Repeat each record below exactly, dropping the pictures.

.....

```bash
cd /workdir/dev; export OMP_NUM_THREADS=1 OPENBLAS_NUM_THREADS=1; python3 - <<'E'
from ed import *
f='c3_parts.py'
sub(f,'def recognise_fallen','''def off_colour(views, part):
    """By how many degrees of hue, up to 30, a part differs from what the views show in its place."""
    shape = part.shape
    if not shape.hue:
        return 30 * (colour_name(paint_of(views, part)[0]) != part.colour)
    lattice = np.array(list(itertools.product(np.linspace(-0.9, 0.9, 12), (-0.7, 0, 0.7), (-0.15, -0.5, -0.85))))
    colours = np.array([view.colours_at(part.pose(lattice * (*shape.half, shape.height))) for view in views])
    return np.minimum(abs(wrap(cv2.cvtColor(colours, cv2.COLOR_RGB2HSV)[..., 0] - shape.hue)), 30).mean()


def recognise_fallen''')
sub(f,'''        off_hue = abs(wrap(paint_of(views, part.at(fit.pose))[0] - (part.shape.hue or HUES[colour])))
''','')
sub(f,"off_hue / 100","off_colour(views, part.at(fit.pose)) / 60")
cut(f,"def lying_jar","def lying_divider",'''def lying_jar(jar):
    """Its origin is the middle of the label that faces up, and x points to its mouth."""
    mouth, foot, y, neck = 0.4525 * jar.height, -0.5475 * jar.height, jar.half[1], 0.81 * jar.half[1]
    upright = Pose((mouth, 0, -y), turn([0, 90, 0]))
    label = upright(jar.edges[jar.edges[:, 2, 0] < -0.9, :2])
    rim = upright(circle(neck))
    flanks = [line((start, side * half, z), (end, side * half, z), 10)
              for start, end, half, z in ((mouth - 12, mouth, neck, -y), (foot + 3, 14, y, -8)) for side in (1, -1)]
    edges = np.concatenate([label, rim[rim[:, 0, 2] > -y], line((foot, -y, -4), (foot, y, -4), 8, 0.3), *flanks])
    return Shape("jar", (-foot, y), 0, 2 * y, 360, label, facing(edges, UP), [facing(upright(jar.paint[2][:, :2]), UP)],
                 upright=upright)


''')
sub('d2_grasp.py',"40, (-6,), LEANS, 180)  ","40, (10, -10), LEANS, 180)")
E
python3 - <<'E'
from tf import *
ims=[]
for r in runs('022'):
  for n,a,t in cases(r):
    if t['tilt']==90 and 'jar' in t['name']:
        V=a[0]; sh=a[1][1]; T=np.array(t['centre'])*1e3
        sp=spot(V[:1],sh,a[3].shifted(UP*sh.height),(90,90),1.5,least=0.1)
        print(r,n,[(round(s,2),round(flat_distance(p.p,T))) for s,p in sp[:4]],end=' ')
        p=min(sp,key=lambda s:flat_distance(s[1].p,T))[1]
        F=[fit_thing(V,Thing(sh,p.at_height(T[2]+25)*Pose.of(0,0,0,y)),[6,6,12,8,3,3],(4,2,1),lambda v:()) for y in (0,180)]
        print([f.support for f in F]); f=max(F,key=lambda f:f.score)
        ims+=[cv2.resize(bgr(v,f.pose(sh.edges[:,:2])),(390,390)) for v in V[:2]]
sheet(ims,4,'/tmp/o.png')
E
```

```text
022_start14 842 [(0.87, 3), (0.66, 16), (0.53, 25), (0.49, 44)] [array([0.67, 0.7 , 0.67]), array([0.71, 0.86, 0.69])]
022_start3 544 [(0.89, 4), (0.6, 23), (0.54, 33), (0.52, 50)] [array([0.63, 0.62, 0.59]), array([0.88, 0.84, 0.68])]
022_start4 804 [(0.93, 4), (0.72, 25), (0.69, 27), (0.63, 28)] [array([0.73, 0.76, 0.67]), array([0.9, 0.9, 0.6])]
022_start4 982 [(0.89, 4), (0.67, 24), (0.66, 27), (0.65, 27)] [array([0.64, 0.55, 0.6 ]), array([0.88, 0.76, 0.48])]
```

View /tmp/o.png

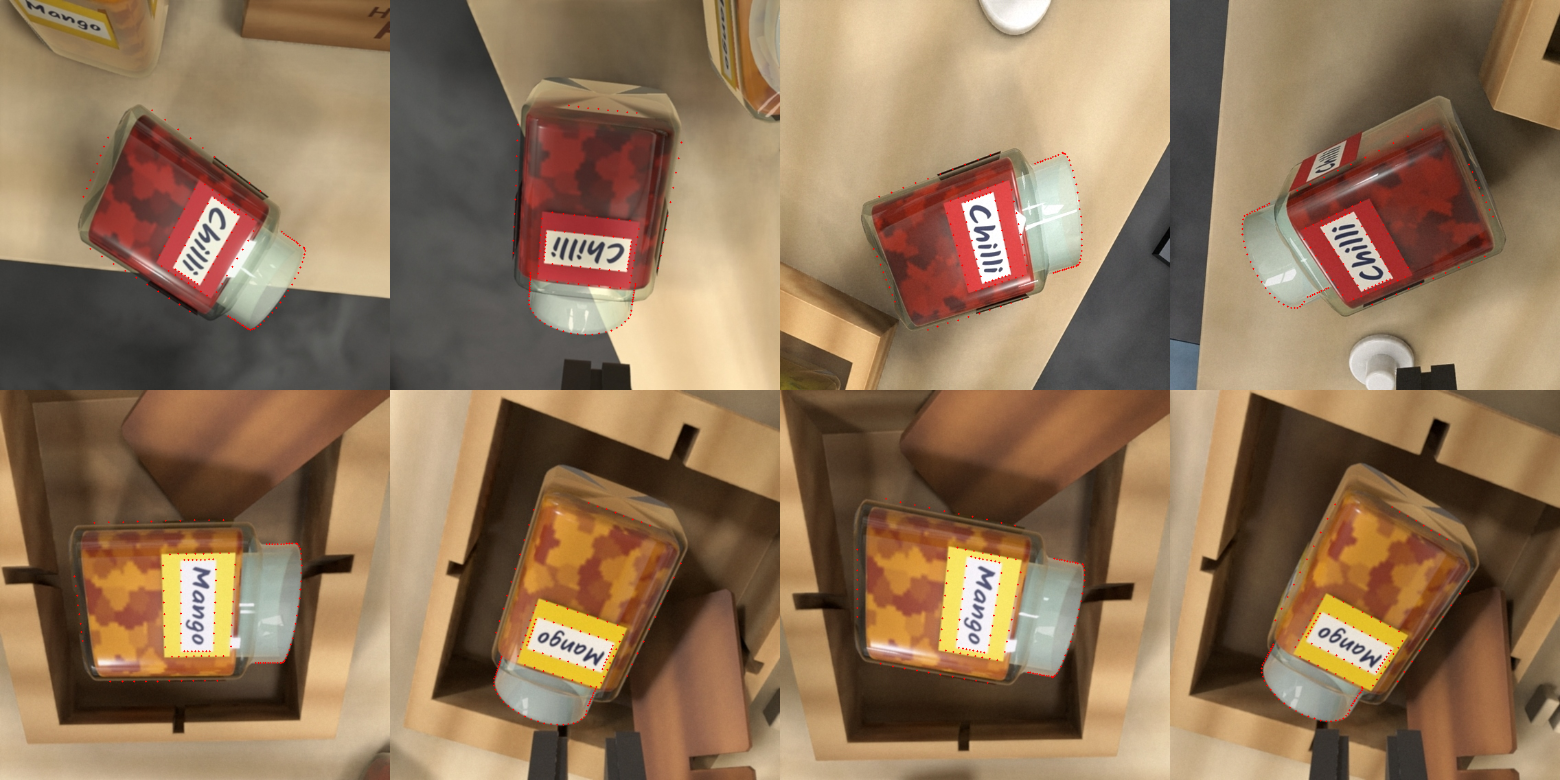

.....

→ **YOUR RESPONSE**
```bash
cd /workdir/dev; export OMP_NUM_THREADS=1 OPENBLAS_NUM_THREADS=1; python3 - <<'E'
from ed import *
f='c3_parts.py'
sub(f,'def recognise_fallen','''def off_colour(views, part):
    """By how many degrees of hue, up to 30, a part differs from what the views show in its place."""
    shape = part.shape
    if not shape.hue:
        return 30 * (colour_name(paint_of(views, part)[0]) != part.colour)
    lattice = np.array(list(itertools.product(np.linspace(-0.9, 0.9, 12), (-0.7, 0, 0.7), (-0.15, -0.5, -0.85))))
    colours = np.array([view.colours_at(part.pose(lattice * (*shape.half, shape.height))) for view in views])
    return np.minimum(abs(wrap(cv2.cvtColor(colours, cv2.COLOR_RGB2HSV)[..., 0] - shape.hue)), 30).mean()


def recognise_fallen''')
sub(f,'''        off_hue = abs(wrap(paint_of(views, part.at(fit.pose))[0] - (part.shape.hue or HUES[colour])))
''','')
sub(f,"off_hue / 100","off_colour(views, part.at(fit.pose)) / 60")
cut(f,"def lying_jar","def lying_divider",'''def lying_jar(jar):
    """Its origin is the middle of the label that faces up, and x points to its mouth."""
    mouth, foot, y, neck = 0.4525 * jar.height, -0.5475 * jar.height, jar.half[1], 0.81 * jar.half[1]
    upright = Pose((mouth, 0, -y), turn([0, 90, 0]))
    label = upright(jar.edges[jar.edges[:, 2, 0] < -0.9, :2])
    rim = upright(circle(neck))
    flanks = [line((start, side * half, z), (end, side * half, z), 10)
              for start, end, half, z in ((mouth - 12, mouth, neck, -y), (foot + 3, 14, y, -8)) for side in (1, -1)]
    edges = np.concatenate([label, rim[rim[:, 0, 2] > -y], line((foot, -y, -4), (foot, y, -4), 8, 0.3), *flanks])
    return Shape("jar", (-foot, y), 0, 2 * y, 360, label, facing(edges, UP), [facing(upright(jar.paint[2][:, :2]), UP)],
                 upright=upright)


''')
sub('d2_grasp.py',"40, (-6,), LEANS, 180)  ","40, (10, -10), LEANS, 180)")
E
python3 - <<'E'
from tf import *
ims=[]
for r in runs('022'):
  for n,a,t in cases(r):
    if t['tilt']==90 and 'jar' in t['name']:
        V=a[0]; sh=a[1][1]; T=np.array(t['centre'])*1e3
        sp=spot(V[:1],sh,a[3].shifted(UP*sh.height),(90,90),1.5,least=0.1)
        print(r,n,[(round(s,2),round(flat_distance(p.p,T))) for s,p in sp[:4]],end=' ')
        p=min(sp,key=lambda s:flat_distance(s[1].p,T))[1]
        F=[fit_thing(V,Thing(sh,p.at_height(T[2]+25)*Pose.of(0,0,0,y)),[6,6,12,8,3,3],(4,2,1),lambda v:()) for y in (0,180)]
        print([f.support for f in F]); f=max(F,key=lambda f:f.score)
        ims+=[cv2.resize(bgr(v,f.pose(sh.edges[:,:2])),(390,390)) for v in V[:2]]
sheet(ims,4,'/tmp/o.png')
E
```

```text
022_start14 842 [(0.87, 3), (0.66, 16), (0.53, 25), (0.49, 44)] [array([0.67, 0.7 , 0.67]), array([0.71, 0.86, 0.69])]
022_start3 544 [(0.89, 4), (0.6, 23), (0.54, 33), (0.52, 50)] [array([0.63, 0.62, 0.59]), array([0.88, 0.84, 0.68])]
022_start4 804 [(0.93, 4), (0.72, 25), (0.69, 27), (0.63, 28)] [array([0.73, 0.76, 0.67]), array([0.9, 0.9, 0.6])]
022_start4 982 [(0.89, 4), (0.67, 24), (0.66, 27), (0.65, 27)] [array([0.64, 0.55, 0.6 ]), array([0.88, 0.76, 0.48])]
```

View /tmp/o.png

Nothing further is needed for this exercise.